On Dec 26, 2005, at 12:25 PM, Steve Peters wrote:
This problems seems to be related solely to BSD-based makes and not
GNU make.
On my OpenBSD system, "make -j2 disttest" fails with the default make,
but
works fine with a GNU make.
From my quick and dirty test, it appears that the cd's in a GNU make
are in
effect for the current command, but you are implicitly returned to your
start directory after the completed command. BSD doesn't return you
back to
your starting directory. Looking at the OpenBSD make(1) manpage, I
got a
hint to the fix.
-j max_jobs
Specify the maximum number of jobs that make may have
running at
any one time. Turns compatibility mode off, unless the
-B flag
is also specified.
So, after running "make -j2 -B disttest" everything compiled just
fine. Check
the FreeBSD make manpage to see if there is a similar "-B" flag.

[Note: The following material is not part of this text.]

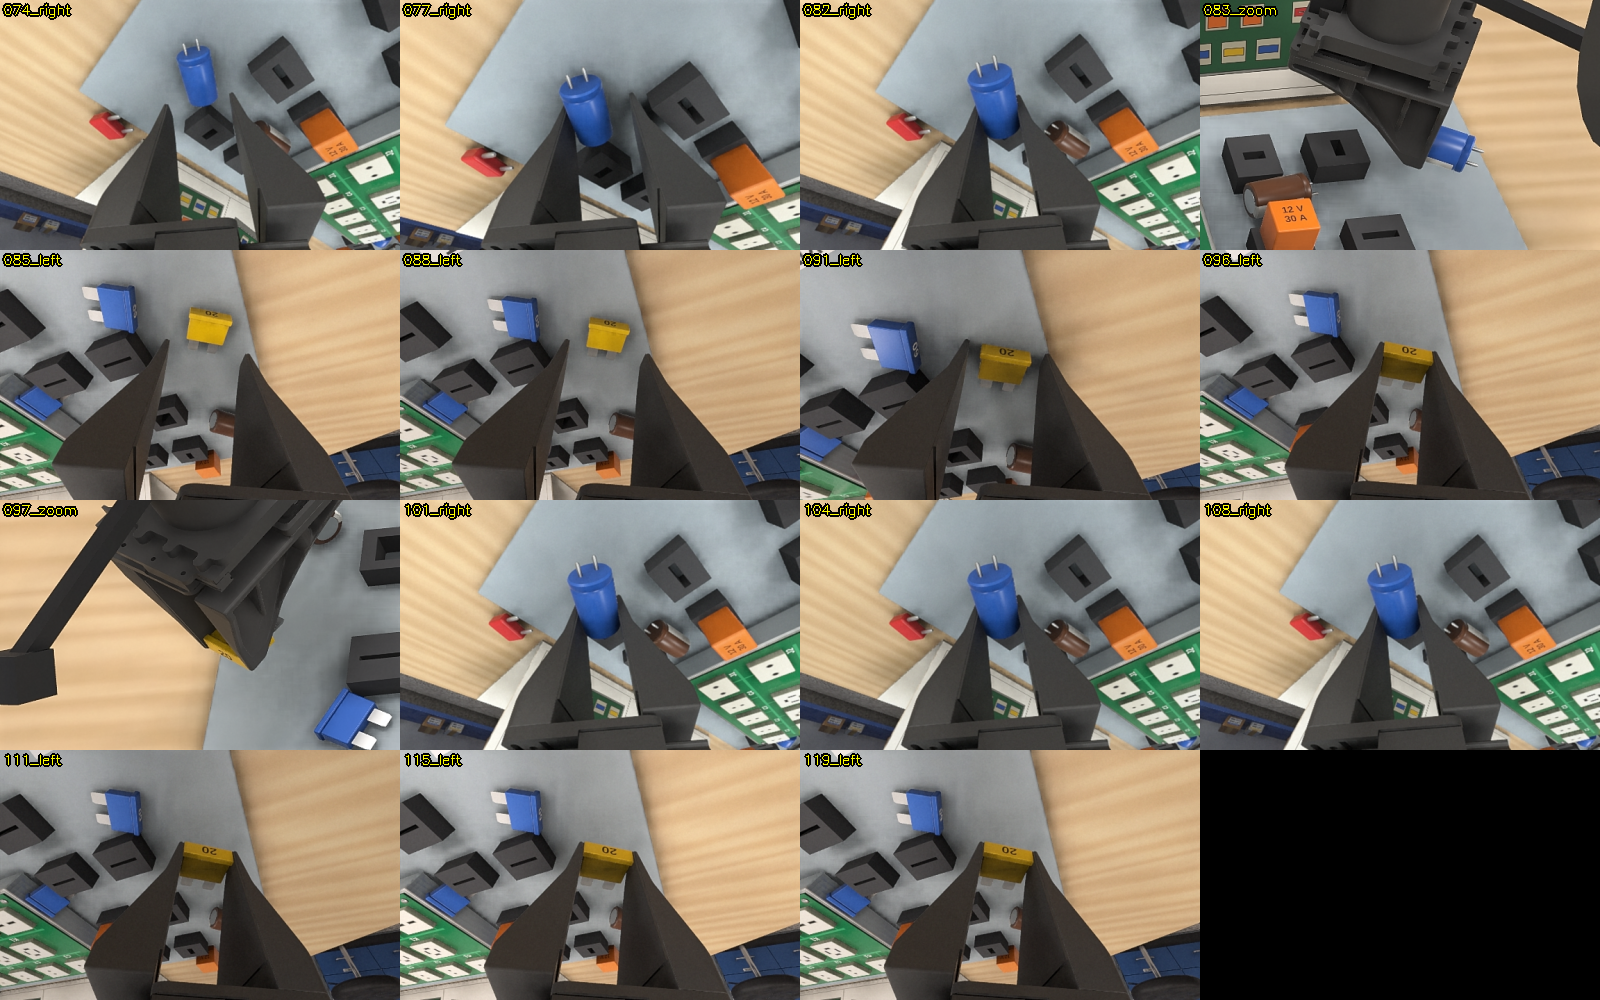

That
might be the fix you're looking for.
Or if we wanted to make a change in MakeMaker so that it could work
with just "make -j2" everywhere, maybe something like this would work:
disttest : distdir
cd $(DISTVNAME) && $(ABSPERLRUN) Makefile.PL && cd $(ORIGDIR)
cd $(DISTVNAME) && $(MAKE) $(PASTHRU) && cd $(ORIGDIR)
cd $(DISTVNAME) && $(MAKE) test $(PASTHRU) && cd $(ORIGDIR)
for some suitable value of $(ORIGDIR).